I’m only twenty-fucking-six for fuck’s sake. How have I changed so much?

I already know the answer. It’s this life. The MC. The darkness that follows you when you live life as a career criminal. You do shit you never imagined you would do, and eventually, you forget that once, there was a version of yourself that was fucking good. Decent.

“Grab your stuff and get your ass on my fucking bike,” I hiss as I inspect my shoulder. It’s throbbing like a bitch, and I can feel the sleeve of my black t-shirt clinging to the blood soaking through.

Zoe rears back at my words, a look of confusion furrowing her brow. “But you said I can leave.” She shakes her head. “Yeah, you said if I leave you would track me down, but now you aren’t even giving me the chance to run?”

“You had your chance.

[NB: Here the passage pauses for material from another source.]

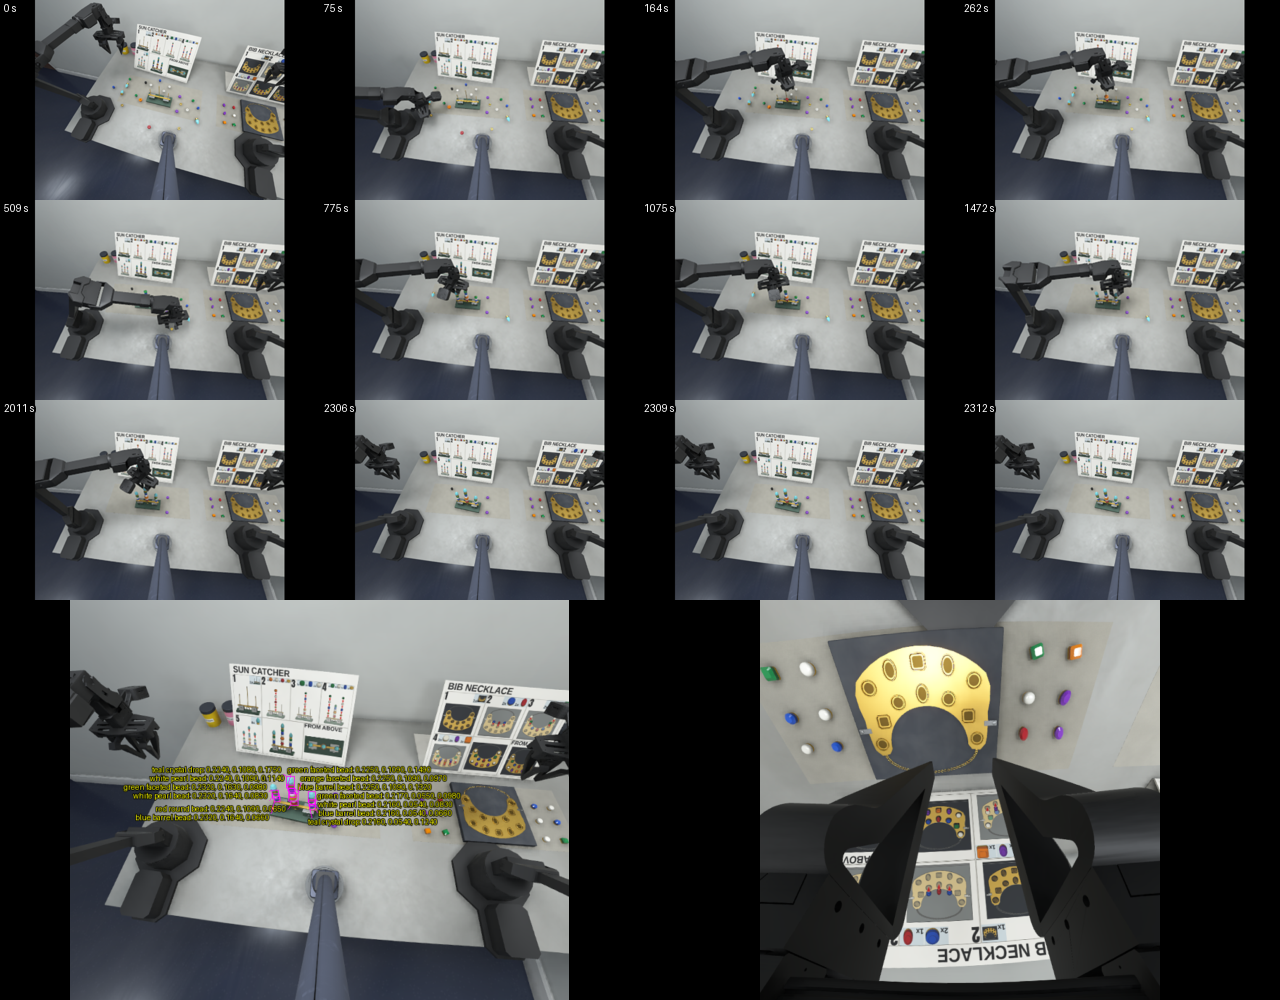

I told you to run, and you didn’t, so now it’s too fucking late.” I mutter, taking the hand towel slung over the chair and wrapping it around my shoulder to try to bind the fucking wound.

Her face falls. “If you aren’t going to kill me, then one of your MC brothers will. I shot you. I’m not dumb enough to think that I can get away with that. If you take me back to the clubhouse, I’m as good as dead.”

Sighing, I finish up my bad attempt at patching my shoulder before I snatch up her bag from the sticky carpet of her motel room and shove it at her chest. She automatically takes hold of it, while I try to hide the sharp jolt of pain coming from my shoulder after trying to fucking move it.

“You’re right. Club bylaw means since you shot a member, you are owed the same. Usually point blank to the back of your head.” I lean in closer, Zoe remaining in place, but she arches back a little to try to keep the distance between us. “Which is why we aren’t going back to the clubhouse.”

As if she thinks I’ve offered her a golden nugget, her blue eyes light up.